Pictured above: Indigenous arctic youth at a group workshop for the Project CREATeS suicide prevention initiative.
By Sean O’Malley, Senior Media Relations Advisor
An online video project is adding new voices to the conversation about suicide prevention by featuring powerful first-person stories told by Indigenous youth from across the Arctic.
Project CREATeS (Circumpolar Resilience Engagement and Action Through Story), is a digital storytelling initiative co-led by CAMH through the Sustainable Development Working Group (SDWG) of the Arctic Council. It features over 30 videos made by Indigenous youth from member countries of the Arctic Council, including Canada, The United States, Finland and Greenland (an autonomous territory of the Kingdom of Denmark).
The Scientific Lead for Project CREATeS, CAMH psychiatrist Dr. Allison Crawford, said that despite an ongoing youth mental health crisis in the north that features suicide rates up to 60 times higher than the national average, the voices of Indigenous youth themselves have often been missing in the search for solutions.
“There actually has not been a lot of research into how youth in these northern Indigenous communities experience suicide,” said Dr. Crawford. “The SDWG has made a huge investment in advancing suicide prevention. Despite talking about doing all these things for youth, however, youth are often not engaged in a meaningful way. These stories are a beginning to important conversations and input from the people most impacted by suicide.”
The video vignettes were produced by Indigenous youth between the ages of 18 and 25, all impacted by suicide in their families and/ or communities.
“This kind of visual storytelling has an emotional resonance with the public that you don’t get from articles in a scientific journal,” said Dr. Crawford. “It pulls you in and connects you to these young people, their stories, their strengths, and the issues they struggle with.”
People like Ooka Calvin from Kuujjuaraapik in Nunavik (northern Quebec), who titled her story Children, My Hope for the Future.
“When I start to question the purpose of life, I think about all of my babies, and I realize that a whole team surrounds me to help deliver life’s meaning,” she says. “My way of coping with overwhelming amounts of stress and sadness is to go out on our land to smell, feel, and listen to the waves of the water, the wind, and the creatures that inhabit them.”
Or Simon Coady, an Inuk currently living in Ottawa. “What do we find when we’re lost? Ourselves! Know your worth. It’s all a balancing act,” Cody states in a video titled Street Smarts. “Juggling inner peace and anxiety, wrestling self-identity, dealing with life’s discrepancies—just a bittersweet moment to remind you that you’re still alive.” Calvin and Coady are youth who were recruited to the project by the Inuit Circumpolar Council, a Permanent Participant on the Arctic Council, and a co-Lead of Project CREATeS with the SDWG.
Dr. Crawford says one of the most satisfying aspects of the project for the youth who participated was the opportunity to bond with Indigenous youth from other countries.

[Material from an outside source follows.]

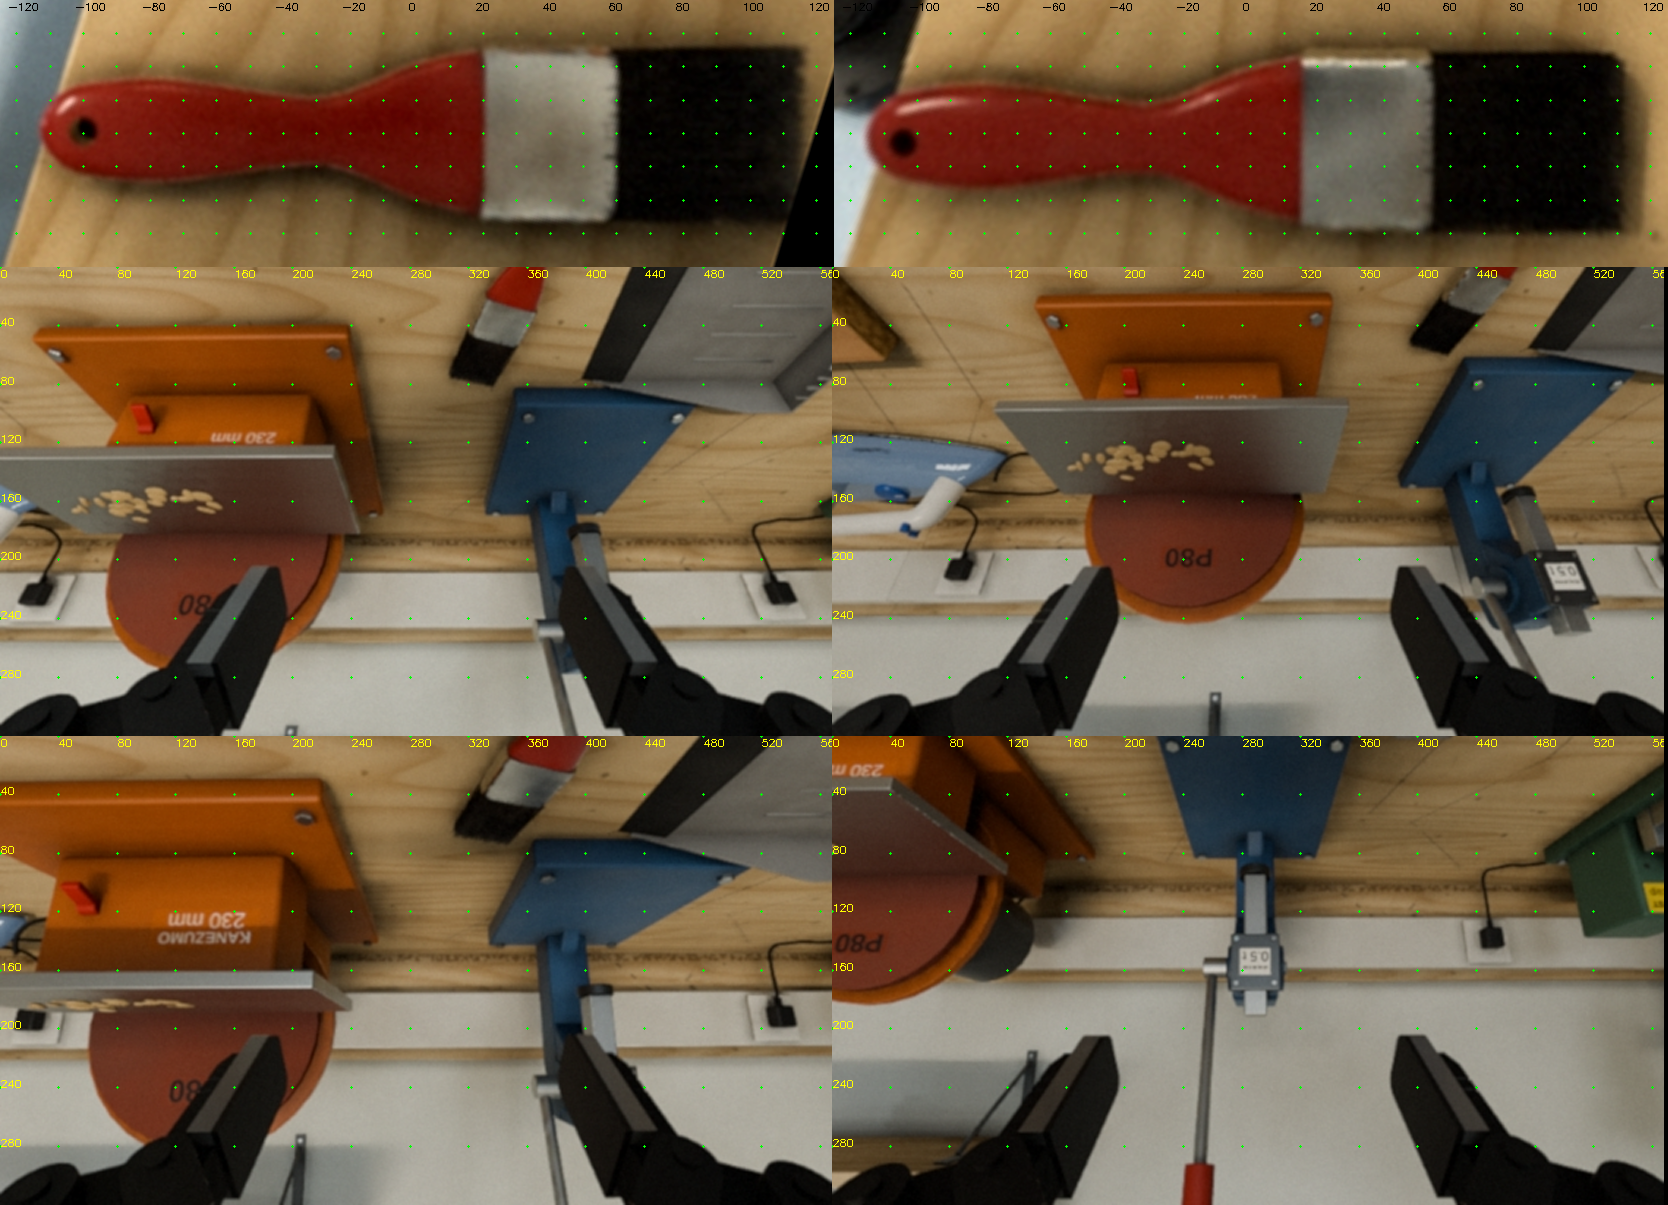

“They all valued the opportunity to tell their stories, but the connection and feeling of solidarity with each other was just as meaningful for them.” Project CREATeS advances the continued development of this youth network.
Dr. Crawford said that suicide prevention in Arctic Indigenous communities was a top priority when Canada took its turn as Chair of the Arctic Council in 2014, and remained prominent through the US and Finland Chairmanships; the hope is that this project keeps the issue at the forefront through Iceland’s current Chairmanship.
“We want these stories to be viewed not just by other youth but by policy makers as well.”